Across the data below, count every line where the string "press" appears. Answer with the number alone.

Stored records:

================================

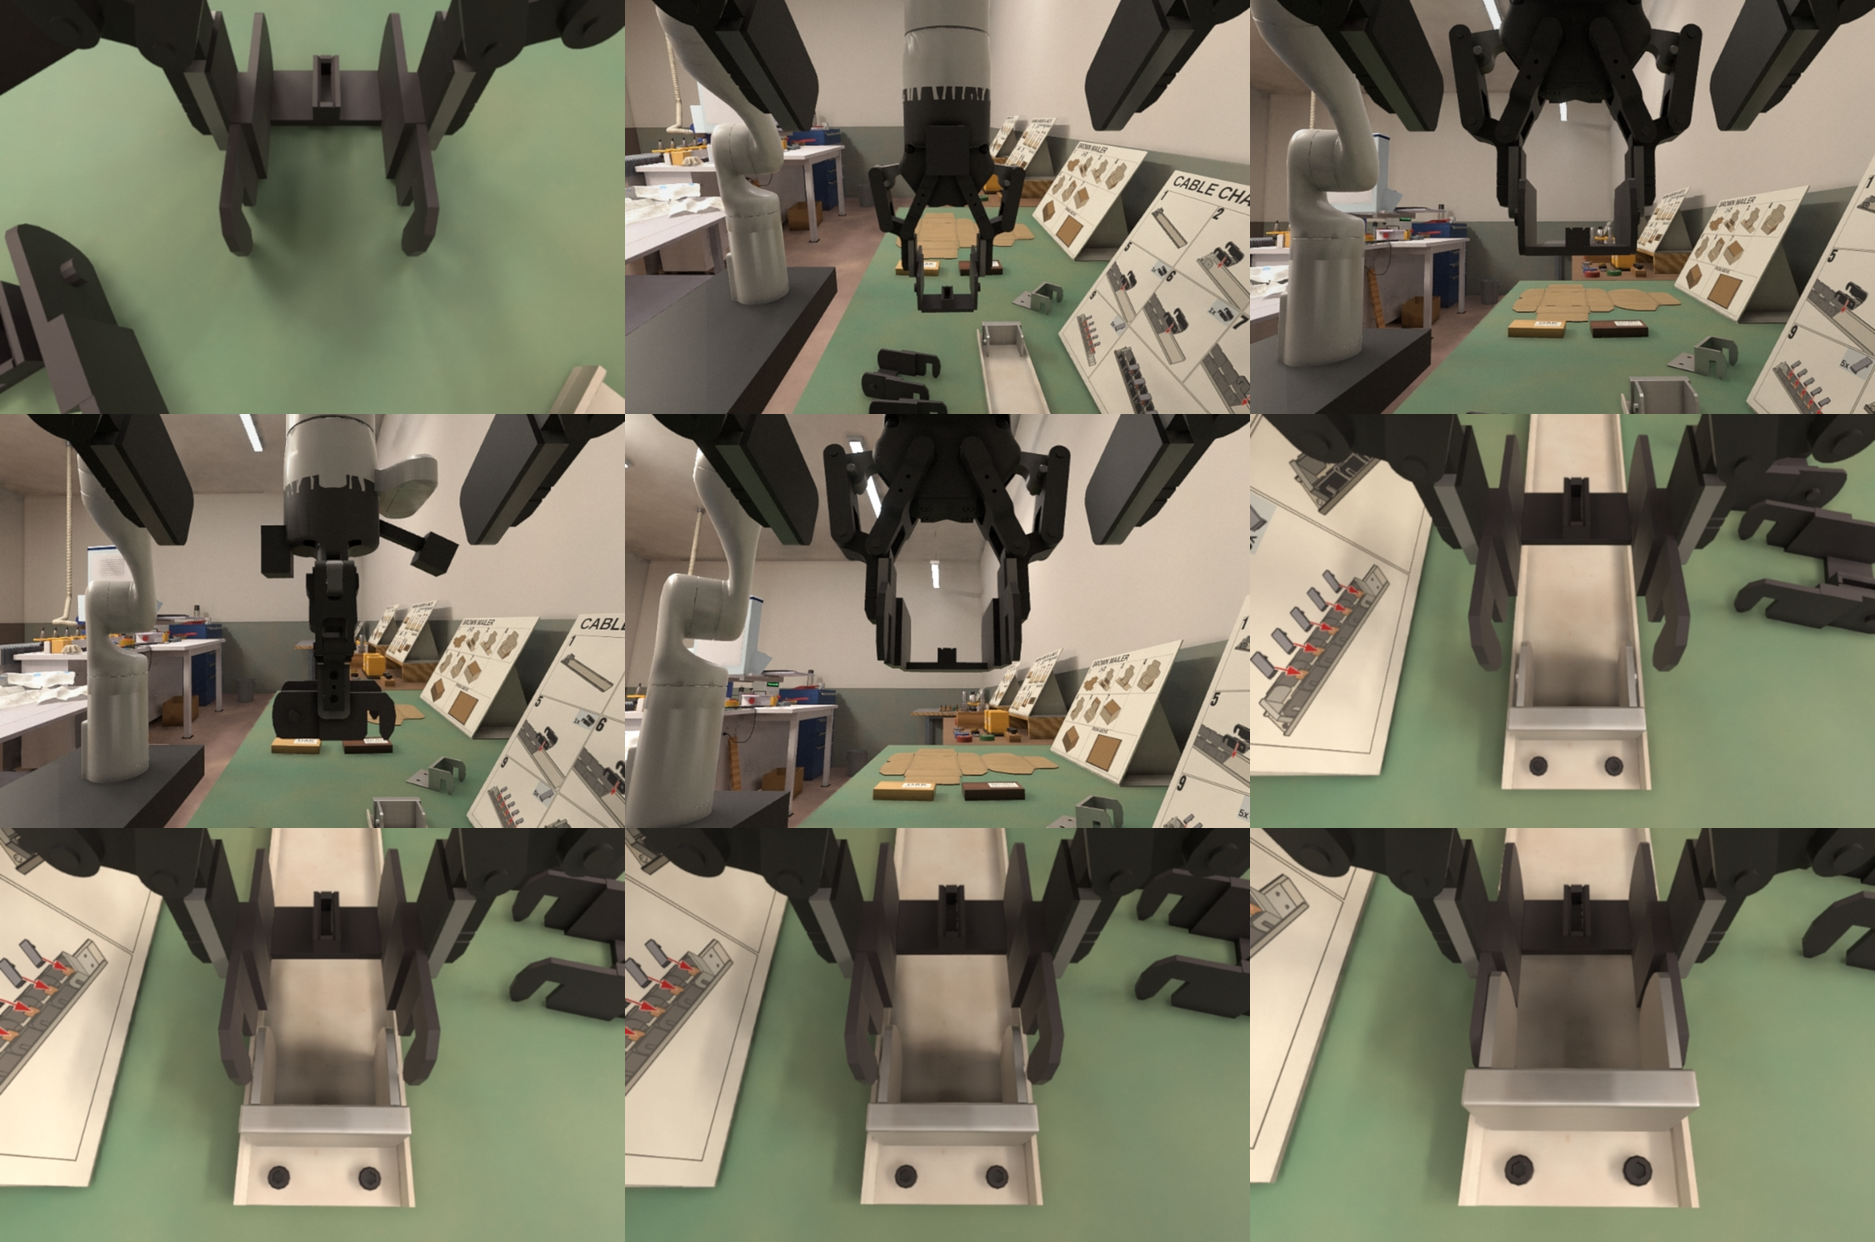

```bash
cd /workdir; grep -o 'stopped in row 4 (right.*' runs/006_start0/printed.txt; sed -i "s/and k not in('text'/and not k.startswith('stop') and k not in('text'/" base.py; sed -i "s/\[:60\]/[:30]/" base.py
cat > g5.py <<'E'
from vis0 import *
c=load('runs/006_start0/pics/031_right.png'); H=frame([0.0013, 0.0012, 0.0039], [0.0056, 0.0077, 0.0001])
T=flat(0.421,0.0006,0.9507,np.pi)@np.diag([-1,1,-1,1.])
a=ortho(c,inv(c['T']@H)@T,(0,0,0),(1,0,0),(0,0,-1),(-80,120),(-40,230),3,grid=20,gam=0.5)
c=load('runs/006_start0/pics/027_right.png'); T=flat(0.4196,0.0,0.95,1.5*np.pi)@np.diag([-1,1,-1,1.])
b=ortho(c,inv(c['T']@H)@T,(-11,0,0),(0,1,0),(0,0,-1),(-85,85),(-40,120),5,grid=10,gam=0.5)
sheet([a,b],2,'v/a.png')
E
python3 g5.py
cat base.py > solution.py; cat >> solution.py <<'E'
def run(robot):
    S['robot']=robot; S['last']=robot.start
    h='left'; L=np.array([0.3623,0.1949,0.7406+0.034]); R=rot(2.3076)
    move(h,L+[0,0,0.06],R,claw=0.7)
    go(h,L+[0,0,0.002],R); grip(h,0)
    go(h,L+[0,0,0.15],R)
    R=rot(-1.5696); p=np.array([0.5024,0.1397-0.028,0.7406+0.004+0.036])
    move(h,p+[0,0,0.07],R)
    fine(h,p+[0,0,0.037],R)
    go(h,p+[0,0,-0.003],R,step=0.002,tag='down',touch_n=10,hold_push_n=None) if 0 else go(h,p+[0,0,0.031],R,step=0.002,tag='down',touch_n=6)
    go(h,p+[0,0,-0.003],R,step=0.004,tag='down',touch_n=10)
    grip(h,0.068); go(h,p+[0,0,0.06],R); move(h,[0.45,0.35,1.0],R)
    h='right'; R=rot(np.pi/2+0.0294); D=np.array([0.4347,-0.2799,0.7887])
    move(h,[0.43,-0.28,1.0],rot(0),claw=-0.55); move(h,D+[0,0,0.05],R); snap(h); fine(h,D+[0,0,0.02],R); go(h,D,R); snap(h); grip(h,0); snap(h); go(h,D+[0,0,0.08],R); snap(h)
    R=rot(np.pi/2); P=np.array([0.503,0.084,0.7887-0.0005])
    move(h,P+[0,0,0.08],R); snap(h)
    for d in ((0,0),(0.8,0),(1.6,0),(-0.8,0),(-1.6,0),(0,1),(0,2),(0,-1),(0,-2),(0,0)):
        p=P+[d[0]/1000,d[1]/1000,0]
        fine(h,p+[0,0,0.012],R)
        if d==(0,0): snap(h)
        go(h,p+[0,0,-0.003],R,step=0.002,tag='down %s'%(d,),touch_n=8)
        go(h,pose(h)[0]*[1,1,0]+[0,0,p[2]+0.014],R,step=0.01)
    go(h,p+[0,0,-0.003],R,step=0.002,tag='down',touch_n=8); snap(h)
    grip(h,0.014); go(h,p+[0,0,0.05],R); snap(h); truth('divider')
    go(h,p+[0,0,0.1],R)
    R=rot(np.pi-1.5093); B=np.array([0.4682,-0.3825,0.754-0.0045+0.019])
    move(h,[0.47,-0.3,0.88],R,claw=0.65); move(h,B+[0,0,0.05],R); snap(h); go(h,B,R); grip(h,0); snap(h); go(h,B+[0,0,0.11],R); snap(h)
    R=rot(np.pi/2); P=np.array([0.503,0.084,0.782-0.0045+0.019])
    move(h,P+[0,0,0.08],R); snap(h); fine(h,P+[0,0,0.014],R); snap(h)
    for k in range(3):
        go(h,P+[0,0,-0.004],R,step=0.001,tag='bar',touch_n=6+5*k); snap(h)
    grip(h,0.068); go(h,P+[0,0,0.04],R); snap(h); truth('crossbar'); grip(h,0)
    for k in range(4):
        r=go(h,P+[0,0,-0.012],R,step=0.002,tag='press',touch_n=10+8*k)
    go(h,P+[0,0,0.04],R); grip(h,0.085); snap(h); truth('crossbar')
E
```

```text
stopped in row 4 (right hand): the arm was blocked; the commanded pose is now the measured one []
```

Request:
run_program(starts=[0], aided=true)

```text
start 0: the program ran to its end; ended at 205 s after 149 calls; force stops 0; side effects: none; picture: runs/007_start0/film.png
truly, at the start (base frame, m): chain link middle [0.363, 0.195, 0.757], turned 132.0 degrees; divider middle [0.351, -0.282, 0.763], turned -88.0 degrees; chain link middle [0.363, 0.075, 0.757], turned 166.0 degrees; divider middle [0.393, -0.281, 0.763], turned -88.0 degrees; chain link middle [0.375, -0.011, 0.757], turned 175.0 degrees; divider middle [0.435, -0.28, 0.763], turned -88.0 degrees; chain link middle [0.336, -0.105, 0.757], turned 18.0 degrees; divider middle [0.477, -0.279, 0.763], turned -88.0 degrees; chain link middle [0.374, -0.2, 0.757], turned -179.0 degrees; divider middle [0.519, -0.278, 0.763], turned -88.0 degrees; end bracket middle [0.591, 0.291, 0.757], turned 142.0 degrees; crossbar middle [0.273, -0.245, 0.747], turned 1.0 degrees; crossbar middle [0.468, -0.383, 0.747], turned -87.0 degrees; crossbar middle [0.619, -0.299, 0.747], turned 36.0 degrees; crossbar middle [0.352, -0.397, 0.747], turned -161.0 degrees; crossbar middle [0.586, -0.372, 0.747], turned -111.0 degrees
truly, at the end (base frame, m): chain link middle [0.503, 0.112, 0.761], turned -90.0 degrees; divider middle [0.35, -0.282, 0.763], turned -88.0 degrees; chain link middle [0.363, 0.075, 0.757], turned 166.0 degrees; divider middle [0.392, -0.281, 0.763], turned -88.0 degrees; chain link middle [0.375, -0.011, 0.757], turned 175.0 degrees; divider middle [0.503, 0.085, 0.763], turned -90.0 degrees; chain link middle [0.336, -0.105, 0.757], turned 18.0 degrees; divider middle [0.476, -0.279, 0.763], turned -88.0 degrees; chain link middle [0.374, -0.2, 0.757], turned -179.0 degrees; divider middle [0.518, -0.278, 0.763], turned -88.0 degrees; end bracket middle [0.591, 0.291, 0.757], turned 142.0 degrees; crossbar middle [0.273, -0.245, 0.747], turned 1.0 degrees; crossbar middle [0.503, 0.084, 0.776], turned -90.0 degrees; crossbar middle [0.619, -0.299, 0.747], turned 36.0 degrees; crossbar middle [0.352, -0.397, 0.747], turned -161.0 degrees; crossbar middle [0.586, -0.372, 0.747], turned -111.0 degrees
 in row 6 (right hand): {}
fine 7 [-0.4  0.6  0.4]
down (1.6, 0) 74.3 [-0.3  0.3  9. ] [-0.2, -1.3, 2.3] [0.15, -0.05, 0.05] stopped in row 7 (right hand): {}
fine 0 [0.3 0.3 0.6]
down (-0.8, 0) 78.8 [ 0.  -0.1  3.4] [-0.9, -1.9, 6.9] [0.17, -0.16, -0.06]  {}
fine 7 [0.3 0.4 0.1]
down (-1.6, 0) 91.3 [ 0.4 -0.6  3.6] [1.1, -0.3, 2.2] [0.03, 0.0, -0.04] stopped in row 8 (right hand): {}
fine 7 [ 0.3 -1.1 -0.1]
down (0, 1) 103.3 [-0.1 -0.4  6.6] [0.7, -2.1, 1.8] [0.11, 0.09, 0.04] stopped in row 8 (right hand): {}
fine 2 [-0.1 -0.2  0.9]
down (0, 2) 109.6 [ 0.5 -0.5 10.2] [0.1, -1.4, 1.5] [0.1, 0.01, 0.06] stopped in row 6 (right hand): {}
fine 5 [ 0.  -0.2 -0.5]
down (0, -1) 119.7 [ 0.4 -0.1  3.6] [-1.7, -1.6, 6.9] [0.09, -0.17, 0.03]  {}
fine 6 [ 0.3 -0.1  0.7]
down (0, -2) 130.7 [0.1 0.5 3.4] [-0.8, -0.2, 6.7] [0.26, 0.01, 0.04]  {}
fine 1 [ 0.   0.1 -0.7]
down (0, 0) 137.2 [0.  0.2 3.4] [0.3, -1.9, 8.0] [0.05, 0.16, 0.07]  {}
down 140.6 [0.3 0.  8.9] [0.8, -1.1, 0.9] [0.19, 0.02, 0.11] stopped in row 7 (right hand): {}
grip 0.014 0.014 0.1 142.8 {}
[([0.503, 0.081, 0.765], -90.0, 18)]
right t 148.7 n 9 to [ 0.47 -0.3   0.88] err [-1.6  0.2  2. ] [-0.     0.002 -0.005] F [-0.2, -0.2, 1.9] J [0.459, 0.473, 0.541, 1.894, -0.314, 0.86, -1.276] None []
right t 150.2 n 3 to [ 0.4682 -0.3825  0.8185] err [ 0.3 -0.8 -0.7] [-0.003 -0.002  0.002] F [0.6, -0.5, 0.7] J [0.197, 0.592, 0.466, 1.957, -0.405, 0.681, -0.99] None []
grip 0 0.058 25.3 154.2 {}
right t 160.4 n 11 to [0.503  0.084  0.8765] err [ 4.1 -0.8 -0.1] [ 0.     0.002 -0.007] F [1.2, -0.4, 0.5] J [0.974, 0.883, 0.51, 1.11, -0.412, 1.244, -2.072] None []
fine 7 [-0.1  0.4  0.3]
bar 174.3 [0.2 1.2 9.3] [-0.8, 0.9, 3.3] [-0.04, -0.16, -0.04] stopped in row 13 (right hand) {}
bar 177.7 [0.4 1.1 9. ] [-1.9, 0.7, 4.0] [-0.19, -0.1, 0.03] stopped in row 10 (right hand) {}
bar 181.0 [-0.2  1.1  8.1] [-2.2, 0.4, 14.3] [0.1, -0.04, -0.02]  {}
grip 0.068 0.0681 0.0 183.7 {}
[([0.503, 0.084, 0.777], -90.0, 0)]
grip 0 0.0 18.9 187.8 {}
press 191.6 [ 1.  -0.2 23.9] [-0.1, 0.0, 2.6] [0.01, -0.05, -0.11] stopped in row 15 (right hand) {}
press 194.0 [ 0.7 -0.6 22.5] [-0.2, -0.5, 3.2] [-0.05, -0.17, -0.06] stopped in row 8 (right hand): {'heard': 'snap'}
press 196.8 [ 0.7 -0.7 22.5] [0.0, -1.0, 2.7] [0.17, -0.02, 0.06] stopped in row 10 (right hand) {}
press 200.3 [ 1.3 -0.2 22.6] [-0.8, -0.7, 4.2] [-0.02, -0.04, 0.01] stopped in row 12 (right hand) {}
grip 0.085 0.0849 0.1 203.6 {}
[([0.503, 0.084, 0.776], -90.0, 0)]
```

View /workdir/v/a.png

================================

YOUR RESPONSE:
5